Tout en se déclarant résolument pour la paix qu’il appelle de tous ses vœux, Laurent Gbagbo ne s’est pas départi de l’attitude sibylline qui est la sienne depuis le déclenchement de la crise, laissant une fois encore les observateurs dans l’expectative.

On ne fera pas grief au président ivoirien, de n’avoir pas, avec tous les hommes de bonne volonté, souhaité que la paix revienne dans son pays, et de se poser en rassembleur de la Nation ivoirienne. D’entrée, il a en effet déclaré qu’il avait "compris" ses concitoyens, qui lui avaient demandé "de préserver les institutions de la république et notre dignité collective mais de garder en même temps toutes les chances à la paix". Un ton diplomatique, nouveau par sa teneur mais qui, par la suite demeurera dans les lieux communs, les confusions à dessein et surtout, l’absence de gages de sa bonne foi et de sa volonté d’aller à la paix.

Le chaud et le froid

Si Gbagbo s’est dit convaincu que la "cause essentielle" de cette guerre était le "refus de la démocratie", il n’a pas "touché" aux questions essentielles dont la résolution permettra le retour de cette démocratie en Côte d’Ivoire. Celles-ci qui se résument à la libre circulation des personnes, au droit de résidence et d’établissement dans les pays de la CEDEAO, au code de la nationalité, à l’article 35 de la constitution, à l’identification de la population du pays, au domaine foncier rural... ont été abordées, sans que le président ne prenne des engagements forts pour leur résolution. En appelant ses compatriotes à accepter l’actuel pouvoir, qui est la résultante, faut-il le rappeler de la démocratie tronquée qui a cours en Côte d’Ivoire depuis 1993, c’est un satisfecit qu’il décerne à cette démocratie de façade.

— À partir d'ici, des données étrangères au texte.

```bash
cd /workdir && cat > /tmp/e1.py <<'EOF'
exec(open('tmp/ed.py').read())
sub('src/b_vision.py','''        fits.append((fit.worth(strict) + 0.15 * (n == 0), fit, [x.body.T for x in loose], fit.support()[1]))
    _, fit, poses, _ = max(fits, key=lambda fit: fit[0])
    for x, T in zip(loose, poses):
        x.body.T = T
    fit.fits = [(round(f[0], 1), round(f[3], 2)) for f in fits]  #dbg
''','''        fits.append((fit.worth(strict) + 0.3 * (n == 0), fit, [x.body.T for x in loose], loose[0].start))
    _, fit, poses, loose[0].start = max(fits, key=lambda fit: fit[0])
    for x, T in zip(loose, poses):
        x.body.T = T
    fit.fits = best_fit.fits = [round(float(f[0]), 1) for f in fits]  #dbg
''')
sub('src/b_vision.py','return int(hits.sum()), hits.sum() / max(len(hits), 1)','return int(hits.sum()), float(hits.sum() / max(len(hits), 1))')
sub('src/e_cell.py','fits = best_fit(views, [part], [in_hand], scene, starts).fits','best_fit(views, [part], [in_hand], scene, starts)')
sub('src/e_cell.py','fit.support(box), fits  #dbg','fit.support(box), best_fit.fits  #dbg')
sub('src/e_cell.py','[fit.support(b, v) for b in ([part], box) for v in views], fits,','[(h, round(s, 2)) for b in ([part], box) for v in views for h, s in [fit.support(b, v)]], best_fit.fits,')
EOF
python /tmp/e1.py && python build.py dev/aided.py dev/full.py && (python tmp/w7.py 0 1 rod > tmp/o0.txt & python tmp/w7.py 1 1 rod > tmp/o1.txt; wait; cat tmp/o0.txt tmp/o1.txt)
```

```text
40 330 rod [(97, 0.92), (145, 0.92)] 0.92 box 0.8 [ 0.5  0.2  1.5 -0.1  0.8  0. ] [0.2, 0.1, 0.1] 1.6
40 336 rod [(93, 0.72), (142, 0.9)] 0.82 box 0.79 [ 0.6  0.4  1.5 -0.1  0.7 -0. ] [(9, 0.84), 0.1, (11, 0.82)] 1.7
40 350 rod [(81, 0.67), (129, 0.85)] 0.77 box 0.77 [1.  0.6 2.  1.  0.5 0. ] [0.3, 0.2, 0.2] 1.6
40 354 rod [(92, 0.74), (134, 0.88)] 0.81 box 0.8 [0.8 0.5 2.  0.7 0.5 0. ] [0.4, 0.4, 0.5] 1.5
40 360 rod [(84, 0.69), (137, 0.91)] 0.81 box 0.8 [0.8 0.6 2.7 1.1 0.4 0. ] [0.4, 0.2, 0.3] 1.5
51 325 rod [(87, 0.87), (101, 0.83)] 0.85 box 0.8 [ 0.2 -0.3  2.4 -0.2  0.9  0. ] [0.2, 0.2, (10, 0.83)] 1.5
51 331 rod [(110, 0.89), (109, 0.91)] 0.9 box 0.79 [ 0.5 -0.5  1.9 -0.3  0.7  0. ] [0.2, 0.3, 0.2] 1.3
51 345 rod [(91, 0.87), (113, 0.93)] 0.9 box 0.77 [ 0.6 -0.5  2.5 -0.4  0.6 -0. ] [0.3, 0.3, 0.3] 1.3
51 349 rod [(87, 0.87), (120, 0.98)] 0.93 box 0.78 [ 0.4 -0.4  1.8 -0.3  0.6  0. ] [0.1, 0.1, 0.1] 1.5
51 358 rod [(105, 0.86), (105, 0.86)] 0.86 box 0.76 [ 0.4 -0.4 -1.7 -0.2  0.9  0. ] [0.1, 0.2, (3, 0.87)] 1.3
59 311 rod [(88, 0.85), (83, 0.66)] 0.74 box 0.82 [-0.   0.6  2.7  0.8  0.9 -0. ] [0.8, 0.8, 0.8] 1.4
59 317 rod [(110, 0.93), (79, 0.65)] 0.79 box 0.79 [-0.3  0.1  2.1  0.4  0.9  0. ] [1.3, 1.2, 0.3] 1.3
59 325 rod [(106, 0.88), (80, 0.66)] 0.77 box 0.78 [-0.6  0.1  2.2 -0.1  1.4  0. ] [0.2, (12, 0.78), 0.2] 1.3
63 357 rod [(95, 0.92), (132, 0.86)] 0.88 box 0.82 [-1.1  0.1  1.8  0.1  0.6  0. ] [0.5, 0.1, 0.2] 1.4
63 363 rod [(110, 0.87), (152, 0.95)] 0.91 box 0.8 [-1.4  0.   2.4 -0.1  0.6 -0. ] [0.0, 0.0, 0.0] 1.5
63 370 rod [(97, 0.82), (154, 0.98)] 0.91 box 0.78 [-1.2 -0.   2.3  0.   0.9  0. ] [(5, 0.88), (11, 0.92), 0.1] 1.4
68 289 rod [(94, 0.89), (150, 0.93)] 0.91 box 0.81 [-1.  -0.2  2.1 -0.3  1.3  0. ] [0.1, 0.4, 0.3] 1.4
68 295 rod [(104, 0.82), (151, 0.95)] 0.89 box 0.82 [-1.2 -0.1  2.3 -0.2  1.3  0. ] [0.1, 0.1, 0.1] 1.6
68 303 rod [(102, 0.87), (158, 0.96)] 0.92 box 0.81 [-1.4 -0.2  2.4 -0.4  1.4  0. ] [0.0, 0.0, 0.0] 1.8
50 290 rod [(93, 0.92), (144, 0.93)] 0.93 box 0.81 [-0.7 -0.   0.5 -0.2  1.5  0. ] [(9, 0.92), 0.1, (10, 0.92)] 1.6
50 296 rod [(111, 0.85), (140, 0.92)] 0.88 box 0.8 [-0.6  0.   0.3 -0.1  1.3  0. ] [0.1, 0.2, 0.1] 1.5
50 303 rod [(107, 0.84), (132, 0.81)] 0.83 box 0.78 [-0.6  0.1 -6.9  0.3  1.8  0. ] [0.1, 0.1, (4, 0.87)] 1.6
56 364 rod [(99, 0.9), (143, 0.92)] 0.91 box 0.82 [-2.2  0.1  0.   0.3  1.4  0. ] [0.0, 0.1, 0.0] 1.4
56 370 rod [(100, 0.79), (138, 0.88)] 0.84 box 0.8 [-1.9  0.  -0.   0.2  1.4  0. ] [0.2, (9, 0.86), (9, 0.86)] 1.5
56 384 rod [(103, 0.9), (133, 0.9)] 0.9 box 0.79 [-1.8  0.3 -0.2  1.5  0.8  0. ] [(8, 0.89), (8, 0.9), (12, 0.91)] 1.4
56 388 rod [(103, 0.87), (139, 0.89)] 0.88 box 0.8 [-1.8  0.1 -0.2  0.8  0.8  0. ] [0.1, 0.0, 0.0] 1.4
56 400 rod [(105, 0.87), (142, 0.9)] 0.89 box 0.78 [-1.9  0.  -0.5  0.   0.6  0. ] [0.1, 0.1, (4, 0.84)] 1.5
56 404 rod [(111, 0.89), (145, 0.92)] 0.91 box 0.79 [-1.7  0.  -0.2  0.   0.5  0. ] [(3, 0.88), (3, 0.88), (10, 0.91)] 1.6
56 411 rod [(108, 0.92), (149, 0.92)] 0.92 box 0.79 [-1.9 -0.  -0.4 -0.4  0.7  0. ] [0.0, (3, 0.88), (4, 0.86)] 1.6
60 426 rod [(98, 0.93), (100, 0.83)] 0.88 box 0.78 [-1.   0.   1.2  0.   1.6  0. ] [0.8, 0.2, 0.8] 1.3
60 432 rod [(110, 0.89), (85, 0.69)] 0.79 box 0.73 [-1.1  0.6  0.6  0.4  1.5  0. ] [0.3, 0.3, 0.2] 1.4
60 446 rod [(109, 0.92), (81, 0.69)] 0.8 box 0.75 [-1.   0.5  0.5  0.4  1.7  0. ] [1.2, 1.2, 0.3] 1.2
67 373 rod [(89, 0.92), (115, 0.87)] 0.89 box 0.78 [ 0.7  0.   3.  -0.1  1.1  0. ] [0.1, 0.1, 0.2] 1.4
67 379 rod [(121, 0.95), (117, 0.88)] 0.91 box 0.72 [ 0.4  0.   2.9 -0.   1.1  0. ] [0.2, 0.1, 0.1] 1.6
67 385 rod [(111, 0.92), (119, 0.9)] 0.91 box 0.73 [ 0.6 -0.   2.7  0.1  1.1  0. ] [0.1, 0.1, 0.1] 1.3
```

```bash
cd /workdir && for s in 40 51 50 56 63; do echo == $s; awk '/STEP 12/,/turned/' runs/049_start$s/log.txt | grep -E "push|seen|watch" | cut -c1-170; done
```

"C’est la nature et l’histoire qui en ont décidé ainsi", clame-t-il, avant d’ajouter "qu’aucun de nos groupes ethniques n’est assez important au plan démographique pour imposer sa suprématie par la loi du plus grand nombre". A l’exercice, et nonobstant le fait que son groupe ethnique n’est pas le plus important, on se rend compte que c’est ce que celui-ci est en train de faire à l’heure actuelle.

Pour preuve, au moment même où il prononçait son discours, des affrontements sanglants (sept morts dont un gendarme) opposaient les autochtones bétés aux allogènes et "Ivoiriens non bétés" dans la boucle du cacao à Gagnoa. Motif de ces affrontements, les premiers voulaient déposséder les seconds de leurs plantations de café-cacao. Malgré la volonté affichée donc, le discours politique, par son ambiguïté et ses partis-pris, ne permet pas le retour d’une démocratie apaisée dans le pays. Un parti-pris que Gbagbo entretient en continuant de traiter les Forces nouvelles de "rebelles" qu’il appelle à rejoindre le gouvernement sans condition.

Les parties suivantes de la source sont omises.